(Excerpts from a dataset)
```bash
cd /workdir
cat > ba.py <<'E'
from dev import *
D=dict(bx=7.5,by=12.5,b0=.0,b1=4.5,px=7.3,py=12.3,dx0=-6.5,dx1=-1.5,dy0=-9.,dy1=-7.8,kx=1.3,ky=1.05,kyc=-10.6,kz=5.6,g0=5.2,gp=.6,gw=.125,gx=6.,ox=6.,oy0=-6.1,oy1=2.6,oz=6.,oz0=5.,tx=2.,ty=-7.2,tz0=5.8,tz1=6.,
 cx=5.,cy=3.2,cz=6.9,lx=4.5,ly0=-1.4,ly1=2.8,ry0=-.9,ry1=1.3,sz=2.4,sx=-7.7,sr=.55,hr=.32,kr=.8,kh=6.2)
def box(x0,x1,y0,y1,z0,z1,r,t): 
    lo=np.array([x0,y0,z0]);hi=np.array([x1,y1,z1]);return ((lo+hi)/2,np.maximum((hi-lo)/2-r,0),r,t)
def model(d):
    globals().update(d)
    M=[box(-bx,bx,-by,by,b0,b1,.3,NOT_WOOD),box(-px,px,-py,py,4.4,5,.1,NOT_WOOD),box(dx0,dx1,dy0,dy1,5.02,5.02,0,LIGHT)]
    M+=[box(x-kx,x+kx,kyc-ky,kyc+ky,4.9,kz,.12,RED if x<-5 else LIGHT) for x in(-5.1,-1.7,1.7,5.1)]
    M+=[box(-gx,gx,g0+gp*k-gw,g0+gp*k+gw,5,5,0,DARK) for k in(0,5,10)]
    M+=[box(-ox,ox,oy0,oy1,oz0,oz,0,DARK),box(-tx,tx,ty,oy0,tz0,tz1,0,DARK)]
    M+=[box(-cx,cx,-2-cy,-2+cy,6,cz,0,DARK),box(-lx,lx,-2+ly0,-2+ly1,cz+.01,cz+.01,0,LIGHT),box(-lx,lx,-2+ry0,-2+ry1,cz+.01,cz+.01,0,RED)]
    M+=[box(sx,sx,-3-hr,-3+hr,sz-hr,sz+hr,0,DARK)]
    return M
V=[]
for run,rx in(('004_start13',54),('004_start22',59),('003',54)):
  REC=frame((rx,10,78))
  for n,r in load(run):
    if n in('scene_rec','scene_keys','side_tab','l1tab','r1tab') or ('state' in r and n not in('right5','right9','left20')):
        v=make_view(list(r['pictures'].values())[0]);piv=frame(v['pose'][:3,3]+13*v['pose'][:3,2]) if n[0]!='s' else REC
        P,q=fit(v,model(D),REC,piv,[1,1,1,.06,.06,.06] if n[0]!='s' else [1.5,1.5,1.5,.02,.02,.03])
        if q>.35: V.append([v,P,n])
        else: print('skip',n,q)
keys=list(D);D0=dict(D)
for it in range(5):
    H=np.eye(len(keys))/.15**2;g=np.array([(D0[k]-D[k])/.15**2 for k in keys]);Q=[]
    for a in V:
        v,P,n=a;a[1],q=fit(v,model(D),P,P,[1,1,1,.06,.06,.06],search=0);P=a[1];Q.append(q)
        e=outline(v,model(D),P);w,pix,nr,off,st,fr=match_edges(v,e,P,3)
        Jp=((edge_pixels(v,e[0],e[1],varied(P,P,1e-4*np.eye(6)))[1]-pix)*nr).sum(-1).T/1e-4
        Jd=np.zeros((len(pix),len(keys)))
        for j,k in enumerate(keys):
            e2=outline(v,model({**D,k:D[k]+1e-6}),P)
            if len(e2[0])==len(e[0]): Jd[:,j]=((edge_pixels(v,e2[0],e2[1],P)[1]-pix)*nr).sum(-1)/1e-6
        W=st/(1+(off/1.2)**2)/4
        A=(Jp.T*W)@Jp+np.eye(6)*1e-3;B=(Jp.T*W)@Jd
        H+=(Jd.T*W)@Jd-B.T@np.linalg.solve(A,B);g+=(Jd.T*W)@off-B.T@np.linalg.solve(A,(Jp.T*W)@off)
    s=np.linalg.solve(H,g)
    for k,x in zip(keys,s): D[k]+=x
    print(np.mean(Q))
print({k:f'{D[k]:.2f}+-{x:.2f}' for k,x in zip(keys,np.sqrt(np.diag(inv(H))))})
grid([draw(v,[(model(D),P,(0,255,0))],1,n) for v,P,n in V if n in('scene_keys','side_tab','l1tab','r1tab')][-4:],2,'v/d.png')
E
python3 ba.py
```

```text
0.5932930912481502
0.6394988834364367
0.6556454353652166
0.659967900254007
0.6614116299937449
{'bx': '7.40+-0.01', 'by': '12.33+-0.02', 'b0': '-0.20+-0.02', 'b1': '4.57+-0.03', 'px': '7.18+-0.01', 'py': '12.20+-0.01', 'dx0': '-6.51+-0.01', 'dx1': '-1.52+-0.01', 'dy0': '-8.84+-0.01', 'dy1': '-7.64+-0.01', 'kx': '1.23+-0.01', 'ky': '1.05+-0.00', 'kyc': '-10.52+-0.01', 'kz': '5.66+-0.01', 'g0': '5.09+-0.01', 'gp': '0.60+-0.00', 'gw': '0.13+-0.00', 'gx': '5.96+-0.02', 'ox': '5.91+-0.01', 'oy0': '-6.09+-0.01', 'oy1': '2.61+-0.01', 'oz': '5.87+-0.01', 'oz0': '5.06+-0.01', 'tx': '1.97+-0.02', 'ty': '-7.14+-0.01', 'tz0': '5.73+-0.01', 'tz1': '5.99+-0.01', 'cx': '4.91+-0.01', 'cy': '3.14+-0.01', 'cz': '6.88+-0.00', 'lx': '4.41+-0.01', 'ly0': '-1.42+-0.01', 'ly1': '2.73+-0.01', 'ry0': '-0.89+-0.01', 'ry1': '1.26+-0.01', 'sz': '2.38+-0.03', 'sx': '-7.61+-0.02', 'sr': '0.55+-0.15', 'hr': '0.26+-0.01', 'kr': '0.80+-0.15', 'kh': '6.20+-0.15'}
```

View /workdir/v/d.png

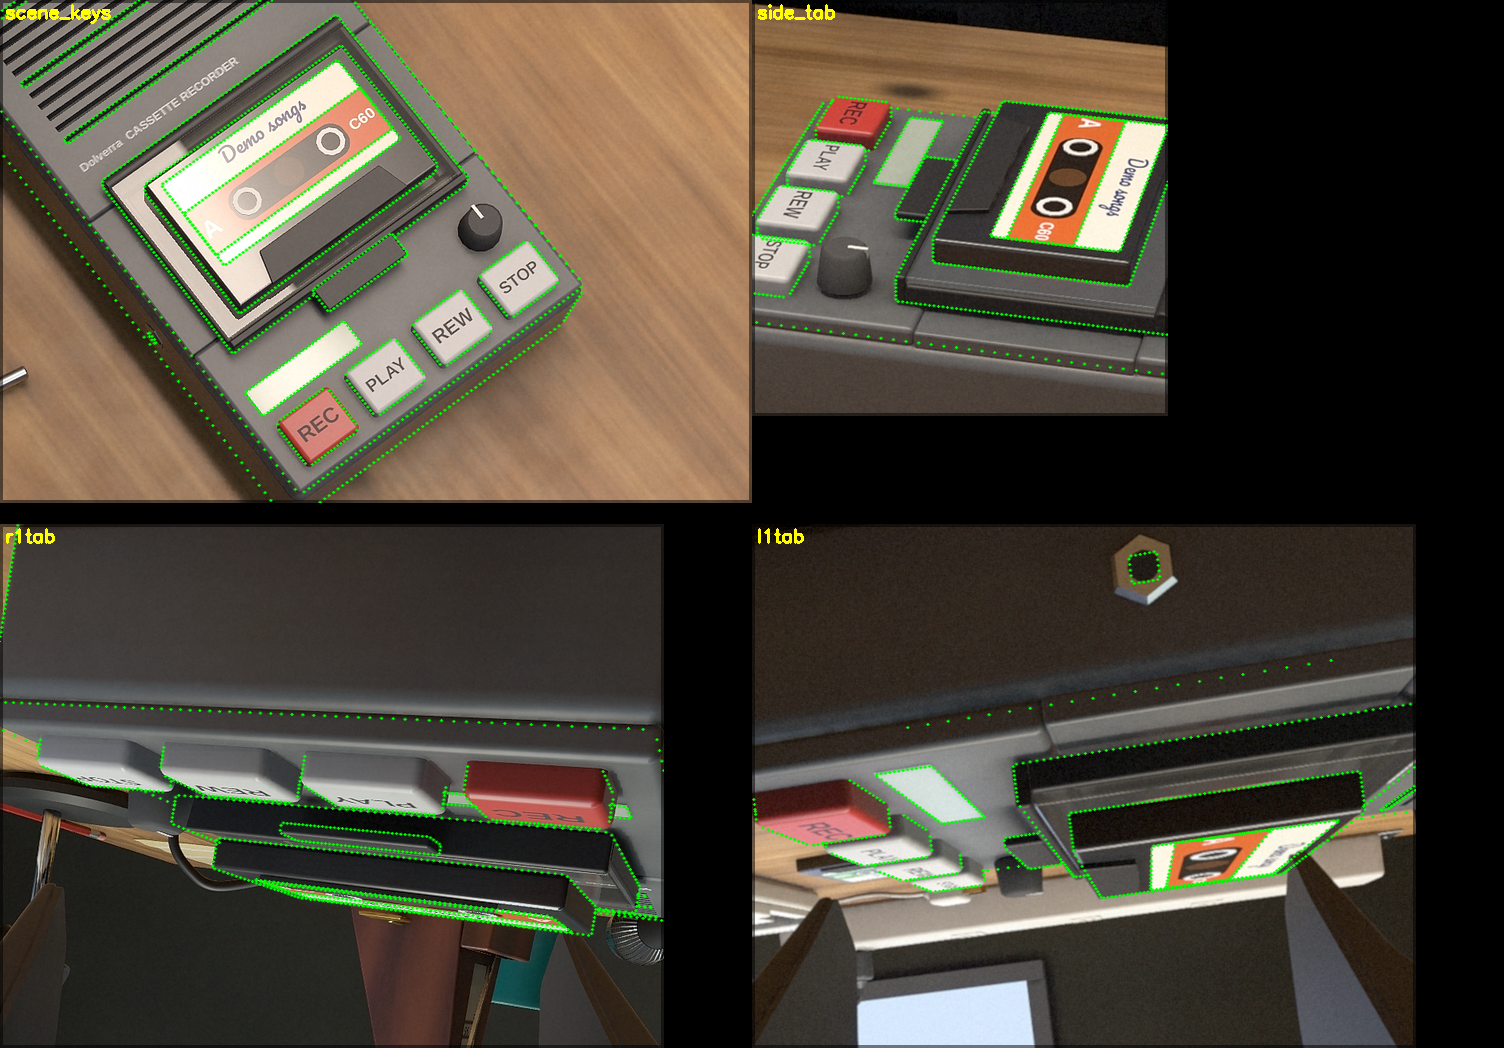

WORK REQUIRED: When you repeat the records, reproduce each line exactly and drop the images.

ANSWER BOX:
```bash
cd /workdir
cat > ba.py <<'E'
from dev import *
D=dict(bx=7.5,by=12.5,b0=.0,b1=4.5,px=7.3,py=12.3,dx0=-6.5,dx1=-1.5,dy0=-9.,dy1=-7.8,kx=1.3,ky=1.05,kyc=-10.6,kz=5.6,g0=5.2,gp=.6,gw=.125,gx=6.,ox=6.,oy0=-6.1,oy1=2.6,oz=6.,oz0=5.,tx=2.,ty=-7.2,tz0=5.8,tz1=6.,
 cx=5.,cy=3.2,cz=6.9,lx=4.5,ly0=-1.4,ly1=2.8,ry0=-.9,ry1=1.3,sz=2.4,sx=-7.7,sr=.55,hr=.32,kr=.8,kh=6.2)
def box(x0,x1,y0,y1,z0,z1,r,t): 
    lo=np.array([x0,y0,z0]);hi=np.array([x1,y1,z1]);return ((lo+hi)/2,np.maximum((hi-lo)/2-r,0),r,t)
def model(d):
    globals().update(d)
    M=[box(-bx,bx,-by,by,b0,b1,.3,NOT_WOOD),box(-px,px,-py,py,4.4,5,.1,NOT_WOOD),box(dx0,dx1,dy0,dy1,5.02,5.02,0,LIGHT)]
    M+=[box(x-kx,x+kx,kyc-ky,kyc+ky,4.9,kz,.12,RED if x<-5 else LIGHT) for x in(-5.1,-1.7,1.7,5.1)]
    M+=[box(-gx,gx,g0+gp*k-gw,g0+gp*k+gw,5,5,0,DARK) for k in(0,5,10)]
    M+=[box(-ox,ox,oy0,oy1,oz0,oz,0,DARK),box(-tx,tx,ty,oy0,tz0,tz1,0,DARK)]
    M+=[box(-cx,cx,-2-cy,-2+cy,6,cz,0,DARK),box(-lx,lx,-2+ly0,-2+ly1,cz+.01,cz+.01,0,LIGHT),box(-lx,lx,-2+ry0,-2+ry1,cz+.01,cz+.01,0,RED)]
    M+=[box(sx,sx,-3-hr,-3+hr,sz-hr,sz+hr,0,DARK)]
    return M
V=[]
for run,rx in(('004_start13',54),('004_start22',59),('003',54)):
  REC=frame((rx,10,78))
  for n,r in load(run):
    if n in('scene_rec','scene_keys','side_tab','l1tab','r1tab') or ('state' in r and n not in('right5','right9','left20')):
        v=make_view(list(r['pictures'].values())[0]);piv=frame(v['pose'][:3,3]+13*v['pose'][:3,2]) if n[0]!='s' else REC
        P,q=fit(v,model(D),REC,piv,[1,1,1,.06,.06,.06] if n[0]!='s' else [1.5,1.5,1.5,.02,.02,.03])
        if q>.35: V.append([v,P,n])
        else: print('skip',n,q)
keys=list(D);D0=dict(D)
for it in range(5):
    H=np.eye(len(keys))/.15**2;g=np.array([(D0[k]-D[k])/.15**2 for k in keys]);Q=[]
    for a in V:
        v,P,n=a;a[1],q=fit(v,model(D),P,P,[1,1,1,.06,.06,.06],search=0);P=a[1];Q.append(q)
        e=outline(v,model(D),P);w,pix,nr,off,st,fr=match_edges(v,e,P,3)
        Jp=((edge_pixels(v,e[0],e[1],varied(P,P,1e-4*np.eye(6)))[1]-pix)*nr).sum(-1).T/1e-4
        Jd=np.zeros((len(pix),len(keys)))
        for j,k in enumerate(keys):
            e2=outline(v,model({**D,k:D[k]+1e-6}),P)
            if len(e2[0])==len(e[0]): Jd[:,j]=((edge_pixels(v,e2[0],e2[1],P)[1]-pix)*nr).sum(-1)/1e-6
        W=st/(1+(off/1.2)**2)/4
        A=(Jp.T*W)@Jp+np.eye(6)*1e-3;B=(Jp.T*W)@Jd
        H+=(Jd.T*W)@Jd-B.T@np.linalg.solve(A,B);g+=(Jd.T*W)@off-B.T@np.linalg.solve(A,(Jp.T*W)@off)
    s=np.linalg.solve(H,g)
    for k,x in zip(keys,s): D[k]+=x
    print(np.mean(Q))
print({k:f'{D[k]:.2f}+-{x:.2f}' for k,x in zip(keys,np.sqrt(np.diag(inv(H))))})
grid([draw(v,[(model(D),P,(0,255,0))],1,n) for v,P,n in V if n in('scene_keys','side_tab','l1tab','r1tab')][-4:],2,'v/d.png')
E
python3 ba.py
```

```text
0.5932930912481502
0.6394988834364367
0.6556454353652166
0.659967900254007
0.6614116299937449
{'bx': '7.40+-0.01', 'by': '12.33+-0.02', 'b0': '-0.20+-0.02', 'b1': '4.57+-0.03', 'px': '7.18+-0.01', 'py': '12.20+-0.01', 'dx0': '-6.51+-0.01', 'dx1': '-1.52+-0.01', 'dy0': '-8.84+-0.01', 'dy1': '-7.64+-0.01', 'kx': '1.23+-0.01', 'ky': '1.05+-0.00', 'kyc': '-10.52+-0.01', 'kz': '5.66+-0.01', 'g0': '5.09+-0.01', 'gp': '0.60+-0.00', 'gw': '0.13+-0.00', 'gx': '5.96+-0.02', 'ox': '5.91+-0.01', 'oy0': '-6.09+-0.01', 'oy1': '2.61+-0.01', 'oz': '5.87+-0.01', 'oz0': '5.06+-0.01', 'tx': '1.97+-0.02', 'ty': '-7.14+-0.01', 'tz0': '5.73+-0.01', 'tz1': '5.99+-0.01', 'cx': '4.91+-0.01', 'cy': '3.14+-0.01', 'cz': '6.88+-0.00', 'lx': '4.41+-0.01', 'ly0': '-1.42+-0.01', 'ly1': '2.73+-0.01', 'ry0': '-0.89+-0.01', 'ry1': '1.26+-0.01', 'sz': '2.38+-0.03', 'sx': '-7.61+-0.02', 'sr': '0.55+-0.15', 'hr': '0.26+-0.01', 'kr': '0.80+-0.15', 'kh': '6.20+-0.15'}
```

View /workdir/v/d.png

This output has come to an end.